PMC · DOI: 10.1002/acm2.70482 · 2026-01-31

## TL;DR

This study tests whether radiomic features from CT scans are consistent across different hospitals in a Canadian province, using a lung phantom to assess data harmonization for multi-center research.

## Contribution

The study introduces a low-cost lung phantom to evaluate radiomic feature consistency across multiple centers and CT scanners.

## Key findings

- Radiomic features showed high consistency across centers (ICC > 0.941) with no significant differences detected.
- 52.5% of features met the threshold for consistency (CV ≤ 0.10), suggesting some standardization is needed before combining data.
- The phantom proved durable for transport and useful for quality assurance in multi-institutional settings.

## Abstract

To investigate the consistency of radiomic features extracted from computed tomography (CT) scans across CT radiotherapy simulators geographically spread across a Canadian province using a simplified lung radiomic phantom, and to determine whether it is appropriate to combine multicenter imaging data into a single dataset.

An inexpensive phantom was created using foam with a density similar to lung and a plastic vial insert filled with water. It was imaged at six provincial radiotherapy treatment centers using eight GE CT radiotherapy simulators and routine lung stereotactic ablative radiotherapy planning CT acquisition protocols.

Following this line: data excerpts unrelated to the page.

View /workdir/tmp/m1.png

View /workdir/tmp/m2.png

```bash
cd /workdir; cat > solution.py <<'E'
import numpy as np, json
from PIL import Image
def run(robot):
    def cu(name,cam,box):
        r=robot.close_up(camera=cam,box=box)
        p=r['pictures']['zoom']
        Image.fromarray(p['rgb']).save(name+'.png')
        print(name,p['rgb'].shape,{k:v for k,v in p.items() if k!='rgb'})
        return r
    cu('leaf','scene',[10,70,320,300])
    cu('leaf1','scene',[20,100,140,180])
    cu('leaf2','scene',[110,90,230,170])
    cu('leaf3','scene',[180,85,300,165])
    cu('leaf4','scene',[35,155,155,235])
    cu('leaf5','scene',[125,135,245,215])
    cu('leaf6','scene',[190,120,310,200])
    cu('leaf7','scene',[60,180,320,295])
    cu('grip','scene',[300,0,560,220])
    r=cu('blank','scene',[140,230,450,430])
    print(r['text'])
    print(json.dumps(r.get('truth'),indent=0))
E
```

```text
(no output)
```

Radiomic features were extracted from regions of interest using Imaging Biomarker Explorer radiomics software and compared using Kruskal Wallis H tests, intraclass correlation coefficient (ICC), and coefficient of variation (CV).

Image acquisition parameters were similar across centers. At the population level, no significant inconsistencies between radiomic features originating from different centers or from within the same center were observed (Bonferroni‐corrected p > 0.05; ICC > 0.941). On average, 52.5% of features were considered consistent (CV ≤ 0.10).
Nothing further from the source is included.